Os habitantes da América Latina e do Caribe já estão experimentando os impactos da mudança climática em sua saúde e, à medida que esses impactos aumentam, haverá mais incentivos climáticos para migrar. Um estudo recente realizado na região constatou que o aumento das temperaturas aumentará o risco de mortes relacionadas ao calor, em sua maioria vinculadas à insolação, e previu que esta tendência continuará no futuro. Foi comprovado que os fenômenos climáticos extremos desencadearam surtos de doenças infecciosas sensíveis ao clima, como as transmitidas por vetores, como dengue e malária, e transmitidas pela água, como a cólera. Com os deslocamentos humanos em grande escala, como a recente migração em massa venezuelana, estas doenças podem se propagar através das fronteiras ecológicas e políticas, tornando a contenção de surtos ainda mais difícil de administrar nas populações migrantes e locais.

Quem migra? 

As pessoas cujos meios de subsistência dependem da água e do solo, como os pescadores e agricultores de pequena escala, podem ser as mais propensas a migrar por causas climáticas. Também suportam o impacto de outras mudanças associadas ao clima, como as comunidades pesqueiras uruguaias que dependem da colheita de amêijoas, que foram drasticamente reduzidas como consequência do aquecimento das temperaturas oceânicas. 

O aumento das temperaturas e a diminuição das precipitações na região da Amazônia estão deslocando as populações indígenas de terras que fazem parte de sua identidade cultural, terras que já estão sob pressão da indústria e da urbanização. O menor acesso aos serviços básicos, como assistência médica, água potável canalizada e educação, e emprego, os obriga ainda mais a se mobilizar. Em 2010, ao menos 50% da população indígena da região (cerca de 50 milhões) tinha sido obrigada a abandonar suas terras ou tinha migrado intencionalmente para zonas urbanas, onde são vulneráveis à discriminação e à marginalização, enquanto se esforçam para entrar na economia formal. 
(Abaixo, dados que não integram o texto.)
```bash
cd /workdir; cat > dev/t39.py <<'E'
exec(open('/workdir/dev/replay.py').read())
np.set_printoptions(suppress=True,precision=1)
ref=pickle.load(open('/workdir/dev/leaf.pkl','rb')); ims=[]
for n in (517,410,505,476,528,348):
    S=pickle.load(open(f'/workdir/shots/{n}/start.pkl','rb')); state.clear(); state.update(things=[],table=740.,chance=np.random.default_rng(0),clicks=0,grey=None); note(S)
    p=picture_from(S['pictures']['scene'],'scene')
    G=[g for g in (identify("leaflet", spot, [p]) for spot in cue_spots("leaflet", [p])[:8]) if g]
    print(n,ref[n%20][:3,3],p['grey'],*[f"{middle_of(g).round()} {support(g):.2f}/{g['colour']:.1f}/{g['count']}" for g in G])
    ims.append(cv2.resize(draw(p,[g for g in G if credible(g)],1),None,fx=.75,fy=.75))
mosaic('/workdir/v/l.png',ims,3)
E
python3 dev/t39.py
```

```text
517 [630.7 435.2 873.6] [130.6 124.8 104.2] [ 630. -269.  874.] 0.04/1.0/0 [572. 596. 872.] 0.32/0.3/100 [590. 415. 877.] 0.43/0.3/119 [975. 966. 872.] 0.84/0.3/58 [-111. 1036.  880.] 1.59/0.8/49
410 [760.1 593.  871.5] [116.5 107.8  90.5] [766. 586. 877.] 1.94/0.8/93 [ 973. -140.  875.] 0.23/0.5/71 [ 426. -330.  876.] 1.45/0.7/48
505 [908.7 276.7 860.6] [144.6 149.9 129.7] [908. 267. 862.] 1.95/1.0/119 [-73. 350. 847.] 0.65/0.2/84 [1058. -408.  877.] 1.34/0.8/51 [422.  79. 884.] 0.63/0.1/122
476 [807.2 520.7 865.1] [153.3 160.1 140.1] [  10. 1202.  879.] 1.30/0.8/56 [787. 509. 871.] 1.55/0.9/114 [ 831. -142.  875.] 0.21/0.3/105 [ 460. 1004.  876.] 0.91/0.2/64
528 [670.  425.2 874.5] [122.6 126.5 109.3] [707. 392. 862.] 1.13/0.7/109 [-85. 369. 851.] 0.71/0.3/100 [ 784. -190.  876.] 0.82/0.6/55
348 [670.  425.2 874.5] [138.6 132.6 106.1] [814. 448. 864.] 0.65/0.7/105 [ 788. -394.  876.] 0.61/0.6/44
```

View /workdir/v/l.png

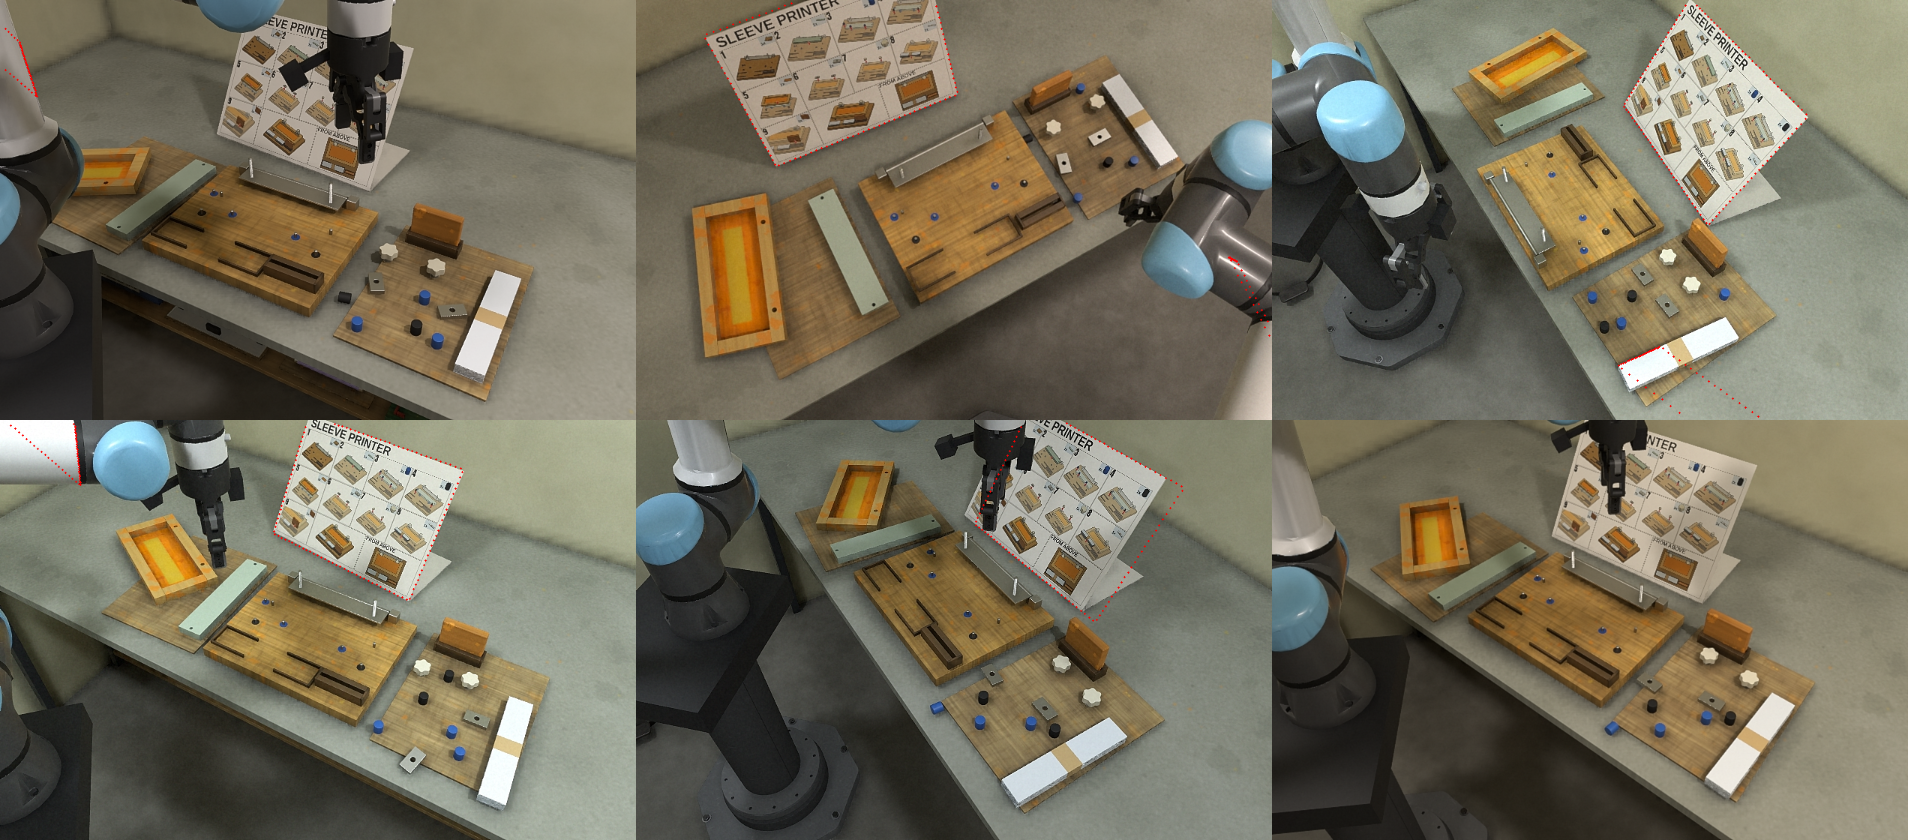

Resposta à mudança climática e à migração

A migração na América Latina e no Caribe seguirá aumentando sob a dupla pressão da mudança climática e das graves desigualdades sociais. Os governos precisam de informação e ferramentas que lhes permitam prever e responder aos eventos migratórios internos e internacionais e adaptar-se às condições climáticas em mudança. A informação sobre o clima, como previsões de fenômenos climáticos extremos, pode ser usada pelos especialistas em migração para planejar ações de prevenção e resposta às crises humanitárias. Para isso, será necessário reunir os setores da migração e do clima com outros setores relevantes. 

Para responder à necessidade de contar com ferramentas informadas sobre o clima, o Instituto Interamericano de Pesquisa sobre Mudanças Globais (IAI), o Programa de Pesquisa sobre Mudanças Globais dos Estados Unidos (USGCRP) e a AmeriGEO se associaram com países da região para projetar conjuntamente uma Iniciativa para melhorar a capacidade de avaliação de riscos climáticos e catalisar as parcerias para informar as decisões na América Latina e no Caribe (LACI). Representantes dos Ministérios do Meio Ambiente e outros setores estão trabalhando para desenvolver avaliações nacionais de impacto climático e para identificar ações estratégicas de adaptação às mudanças climáticas, como os sistemas de alerta precoce. 

Por último, os países devem somar esforços para buscar soluções que reduzam as emissões de gases de efeito estufa, sobretudo por parte dos países mais emissores, ao mesmo tempo que abordam as causas subjacentes da migração, ou seja, a profunda desigualdade social e a governança fraturada.

Anna Stewart-Ibarra é Diretora Científica do Inst. Interamericano para a Investigação do Cambio Global (IAI). Doutora em Ecologia pela Faculdade de Ciências Ambientais e Florestais SUNY, Univ. de Syracusa (E.U.A.). Professora do Depto. de Medicina de SUNY.